You're my one true friend and I never meant to hurt you

   
- Andy— Eline -

   


   Elle marchait dans ses maisons, un verre à la main, s’arrêtant devant ses photos qui lui rappelaient tant de souvenirs à la fois douloureux et heureux. Elle ferma les yeux afin de se rappeler les rires de son fils, portant le verre à sa bouche. Elle pouvait revoir se flammes, sentir leur chaleur, les bras de son frère l’empêchant d’aller dans le brasier qui avait pris possession de sa maison entière. Elle pouvait encore entendre ses cris de douleur, sentir son cœur et son âme se déchirer face à ce spectacle.  
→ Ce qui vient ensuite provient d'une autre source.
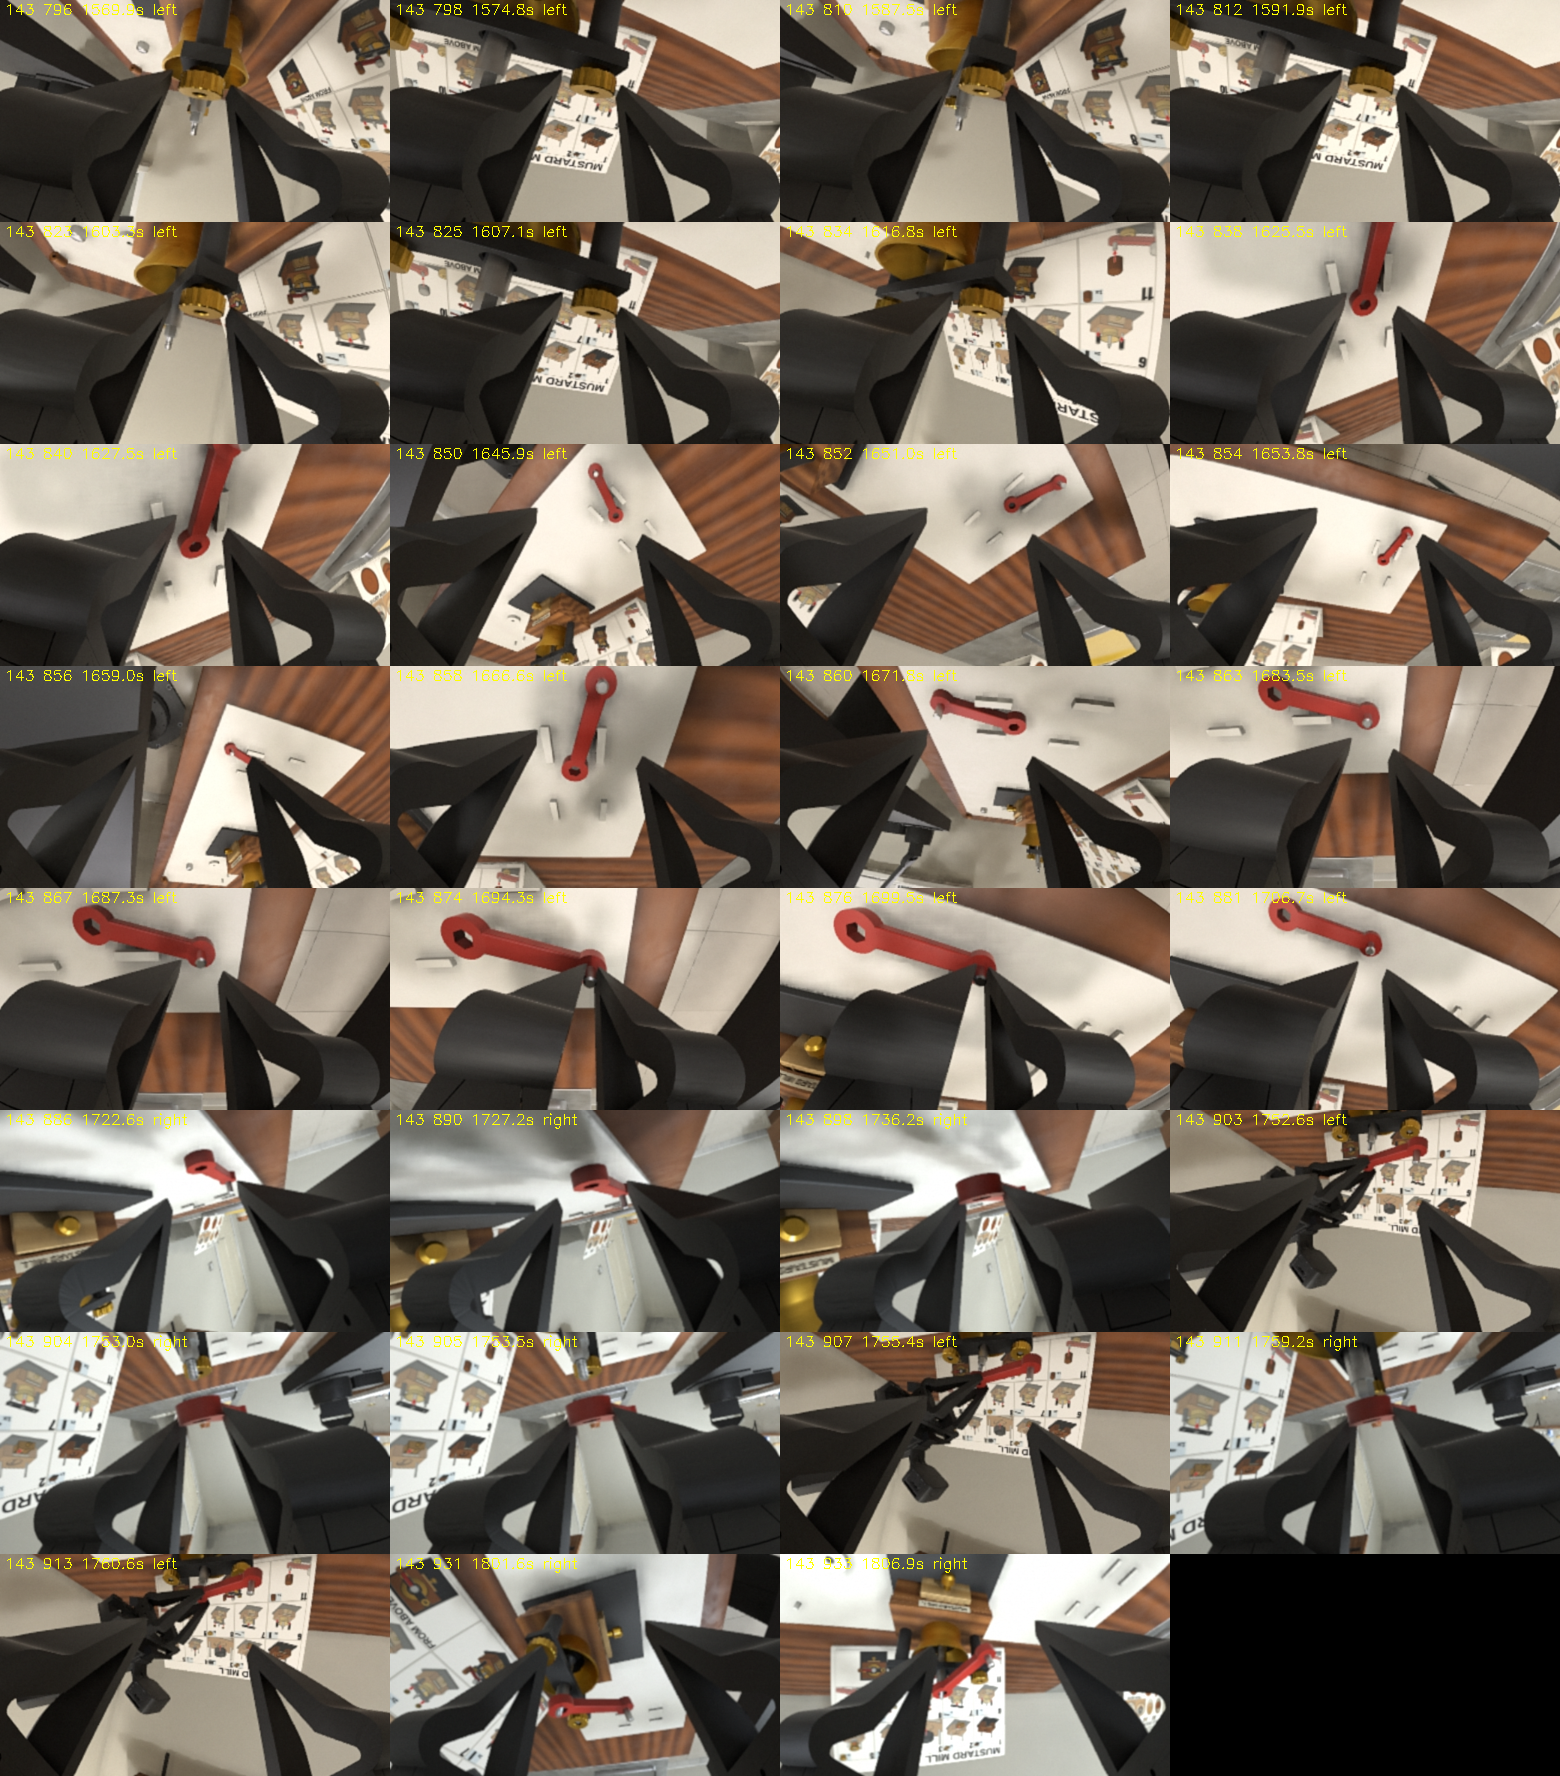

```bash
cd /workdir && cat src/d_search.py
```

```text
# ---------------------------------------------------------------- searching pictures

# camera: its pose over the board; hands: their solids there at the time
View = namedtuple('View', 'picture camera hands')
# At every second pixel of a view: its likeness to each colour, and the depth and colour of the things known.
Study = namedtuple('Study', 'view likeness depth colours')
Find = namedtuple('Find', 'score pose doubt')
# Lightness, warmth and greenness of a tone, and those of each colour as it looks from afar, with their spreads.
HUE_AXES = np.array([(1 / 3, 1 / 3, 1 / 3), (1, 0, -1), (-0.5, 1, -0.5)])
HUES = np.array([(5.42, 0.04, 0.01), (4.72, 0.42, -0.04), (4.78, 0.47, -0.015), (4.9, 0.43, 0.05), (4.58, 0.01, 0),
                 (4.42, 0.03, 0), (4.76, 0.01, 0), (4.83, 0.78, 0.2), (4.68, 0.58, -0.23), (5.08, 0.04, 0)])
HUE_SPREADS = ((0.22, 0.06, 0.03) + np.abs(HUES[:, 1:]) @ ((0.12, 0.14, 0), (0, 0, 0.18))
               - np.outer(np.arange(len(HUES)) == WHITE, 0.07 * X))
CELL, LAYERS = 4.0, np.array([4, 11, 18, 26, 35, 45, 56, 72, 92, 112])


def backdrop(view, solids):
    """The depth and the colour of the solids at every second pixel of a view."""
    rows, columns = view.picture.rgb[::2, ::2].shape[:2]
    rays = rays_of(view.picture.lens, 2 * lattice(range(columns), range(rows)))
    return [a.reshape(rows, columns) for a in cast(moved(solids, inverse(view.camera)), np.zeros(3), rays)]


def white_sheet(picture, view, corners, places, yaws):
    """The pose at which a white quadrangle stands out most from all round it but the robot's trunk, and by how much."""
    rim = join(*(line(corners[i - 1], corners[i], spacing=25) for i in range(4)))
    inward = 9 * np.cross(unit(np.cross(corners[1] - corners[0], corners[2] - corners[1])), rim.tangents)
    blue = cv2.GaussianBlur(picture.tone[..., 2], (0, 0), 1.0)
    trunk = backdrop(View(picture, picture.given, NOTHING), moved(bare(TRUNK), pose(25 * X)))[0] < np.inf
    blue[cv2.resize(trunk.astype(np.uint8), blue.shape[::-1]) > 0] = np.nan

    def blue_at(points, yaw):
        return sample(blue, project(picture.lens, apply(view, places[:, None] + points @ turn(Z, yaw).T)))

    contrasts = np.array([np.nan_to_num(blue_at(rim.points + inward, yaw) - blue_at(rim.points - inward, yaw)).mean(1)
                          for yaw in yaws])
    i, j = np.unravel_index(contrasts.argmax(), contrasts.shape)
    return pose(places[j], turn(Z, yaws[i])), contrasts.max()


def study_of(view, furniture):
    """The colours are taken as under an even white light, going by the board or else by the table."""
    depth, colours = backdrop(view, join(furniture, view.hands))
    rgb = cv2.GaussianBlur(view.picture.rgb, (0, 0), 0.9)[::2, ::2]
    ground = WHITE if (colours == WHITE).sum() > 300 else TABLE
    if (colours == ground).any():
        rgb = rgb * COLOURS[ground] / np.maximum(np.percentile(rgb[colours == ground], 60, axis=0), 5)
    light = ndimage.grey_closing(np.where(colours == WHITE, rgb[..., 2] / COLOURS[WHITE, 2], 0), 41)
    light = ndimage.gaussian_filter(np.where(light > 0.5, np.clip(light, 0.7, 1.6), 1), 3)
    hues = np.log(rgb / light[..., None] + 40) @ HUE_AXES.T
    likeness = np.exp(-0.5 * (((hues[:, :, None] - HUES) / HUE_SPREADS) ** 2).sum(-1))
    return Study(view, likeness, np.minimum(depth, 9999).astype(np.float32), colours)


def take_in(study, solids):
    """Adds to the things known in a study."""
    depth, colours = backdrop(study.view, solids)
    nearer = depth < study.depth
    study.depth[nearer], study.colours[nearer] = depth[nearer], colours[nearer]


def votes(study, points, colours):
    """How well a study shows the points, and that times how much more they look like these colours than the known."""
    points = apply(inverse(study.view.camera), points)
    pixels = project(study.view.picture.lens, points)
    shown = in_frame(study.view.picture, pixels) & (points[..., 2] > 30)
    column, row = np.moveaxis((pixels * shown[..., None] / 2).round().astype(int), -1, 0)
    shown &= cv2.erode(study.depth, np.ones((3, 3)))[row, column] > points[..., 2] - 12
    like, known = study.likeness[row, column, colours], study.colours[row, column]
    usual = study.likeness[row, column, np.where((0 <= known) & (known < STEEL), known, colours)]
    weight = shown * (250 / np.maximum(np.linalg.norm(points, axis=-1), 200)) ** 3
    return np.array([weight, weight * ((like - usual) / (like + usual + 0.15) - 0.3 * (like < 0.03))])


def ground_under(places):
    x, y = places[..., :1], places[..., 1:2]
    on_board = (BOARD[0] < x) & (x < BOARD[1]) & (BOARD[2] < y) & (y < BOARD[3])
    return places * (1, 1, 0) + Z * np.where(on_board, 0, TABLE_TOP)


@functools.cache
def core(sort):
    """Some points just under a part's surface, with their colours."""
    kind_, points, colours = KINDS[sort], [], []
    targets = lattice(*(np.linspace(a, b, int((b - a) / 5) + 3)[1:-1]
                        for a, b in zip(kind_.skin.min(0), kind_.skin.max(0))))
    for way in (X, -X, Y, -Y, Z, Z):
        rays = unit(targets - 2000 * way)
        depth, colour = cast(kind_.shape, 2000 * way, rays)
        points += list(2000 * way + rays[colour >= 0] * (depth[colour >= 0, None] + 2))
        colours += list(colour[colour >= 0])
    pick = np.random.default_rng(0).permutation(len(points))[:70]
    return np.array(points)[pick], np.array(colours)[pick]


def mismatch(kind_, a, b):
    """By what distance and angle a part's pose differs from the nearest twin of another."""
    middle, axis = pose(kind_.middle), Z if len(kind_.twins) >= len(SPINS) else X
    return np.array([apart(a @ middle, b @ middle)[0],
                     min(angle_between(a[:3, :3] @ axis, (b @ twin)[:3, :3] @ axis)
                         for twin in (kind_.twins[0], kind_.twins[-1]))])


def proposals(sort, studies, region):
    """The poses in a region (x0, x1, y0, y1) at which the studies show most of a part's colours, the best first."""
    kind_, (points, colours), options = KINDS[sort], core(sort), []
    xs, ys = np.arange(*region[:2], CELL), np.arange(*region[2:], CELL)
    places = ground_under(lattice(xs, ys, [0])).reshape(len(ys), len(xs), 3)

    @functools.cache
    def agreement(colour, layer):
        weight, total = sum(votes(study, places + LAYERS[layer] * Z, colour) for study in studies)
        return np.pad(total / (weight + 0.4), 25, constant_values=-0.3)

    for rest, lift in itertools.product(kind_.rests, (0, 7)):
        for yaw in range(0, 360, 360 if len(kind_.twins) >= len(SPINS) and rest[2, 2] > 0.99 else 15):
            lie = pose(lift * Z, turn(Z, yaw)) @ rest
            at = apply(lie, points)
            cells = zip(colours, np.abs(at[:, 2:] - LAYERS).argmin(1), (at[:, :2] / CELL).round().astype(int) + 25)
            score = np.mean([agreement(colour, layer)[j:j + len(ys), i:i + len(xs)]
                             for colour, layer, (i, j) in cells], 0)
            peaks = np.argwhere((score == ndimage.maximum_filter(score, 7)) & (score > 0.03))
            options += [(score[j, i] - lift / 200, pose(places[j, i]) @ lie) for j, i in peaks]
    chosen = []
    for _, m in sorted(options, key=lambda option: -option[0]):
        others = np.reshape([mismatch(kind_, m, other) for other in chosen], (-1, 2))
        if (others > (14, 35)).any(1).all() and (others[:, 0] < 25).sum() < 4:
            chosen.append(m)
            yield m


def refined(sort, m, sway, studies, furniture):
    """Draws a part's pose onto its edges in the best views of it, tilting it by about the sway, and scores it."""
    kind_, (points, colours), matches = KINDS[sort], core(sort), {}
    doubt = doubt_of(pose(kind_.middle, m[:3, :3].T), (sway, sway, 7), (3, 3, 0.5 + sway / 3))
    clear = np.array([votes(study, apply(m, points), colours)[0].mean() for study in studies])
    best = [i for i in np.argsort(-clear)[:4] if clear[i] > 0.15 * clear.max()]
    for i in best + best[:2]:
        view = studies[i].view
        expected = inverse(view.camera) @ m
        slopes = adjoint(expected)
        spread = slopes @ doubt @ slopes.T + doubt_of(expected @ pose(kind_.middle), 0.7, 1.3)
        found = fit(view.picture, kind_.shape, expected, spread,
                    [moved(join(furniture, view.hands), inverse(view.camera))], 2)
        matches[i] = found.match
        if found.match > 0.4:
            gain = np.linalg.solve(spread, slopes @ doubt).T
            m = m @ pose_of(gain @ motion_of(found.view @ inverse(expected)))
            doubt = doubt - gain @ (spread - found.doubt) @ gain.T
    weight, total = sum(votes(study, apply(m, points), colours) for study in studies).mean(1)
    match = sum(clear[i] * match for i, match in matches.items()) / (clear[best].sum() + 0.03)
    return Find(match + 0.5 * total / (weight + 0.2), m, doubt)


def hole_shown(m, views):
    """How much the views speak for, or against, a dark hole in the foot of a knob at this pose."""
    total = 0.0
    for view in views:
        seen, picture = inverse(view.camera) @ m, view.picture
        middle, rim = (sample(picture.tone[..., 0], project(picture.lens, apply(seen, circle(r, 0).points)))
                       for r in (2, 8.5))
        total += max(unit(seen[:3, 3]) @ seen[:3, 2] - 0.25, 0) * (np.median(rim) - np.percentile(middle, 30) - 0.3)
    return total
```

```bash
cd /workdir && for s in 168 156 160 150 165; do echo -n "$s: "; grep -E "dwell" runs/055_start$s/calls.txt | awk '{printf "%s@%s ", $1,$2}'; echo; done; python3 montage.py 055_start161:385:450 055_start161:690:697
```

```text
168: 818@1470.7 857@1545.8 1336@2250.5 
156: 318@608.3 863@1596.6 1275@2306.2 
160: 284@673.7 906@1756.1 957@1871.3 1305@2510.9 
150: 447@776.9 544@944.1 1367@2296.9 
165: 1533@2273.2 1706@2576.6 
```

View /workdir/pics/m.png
Elle rouvrit les yeux, passant à un autre de ses images animer, la ramenant à se passer qui avait été si heureux. Elle sentit cette peine en elle. Elle prit une autre gorgée à son verre. Ce soir, c’était une de ses fameuses soirées, ou les souvenirs étaient bien trop présents, ou sa détresse la submergeait. Elle ne trouvait que le réconfort dans ce verre, cette paix qu’elle cherchait temps, ce moment où elle pouvait oublie l’espace d’un instant ce vide qu’elle ressentait depuis deux ans maintenant. Leur disparition avait été un crève-cœur dont elle ne savait pas comment s’en échapper. Chaque jour, elle ressentait ce vide, ce manque. Elle sentait cette souffrance la ronger chaque jour et ne savait pas comment vivre sans eux.

Alors, elle noyait ce chagrin à l’aide d’une bouteille de whisky pur feu. Pour Eline, elle était sa seule amie, celle qui l’aidait à surmonter cette épreuve, lui faire oublier tout ce désespoir qu’elle ressentait au quotidien. C’était sa seule solution, le seul moment de répit où elle pouvait trouver une certaine sérénité, même si celle-ci était malsaine, ou qui la poussait à dire des choses qu’elle regrettait le lendemain, accompagné d’un mal de tête. Cela était les seuls inconvénients à cette solution.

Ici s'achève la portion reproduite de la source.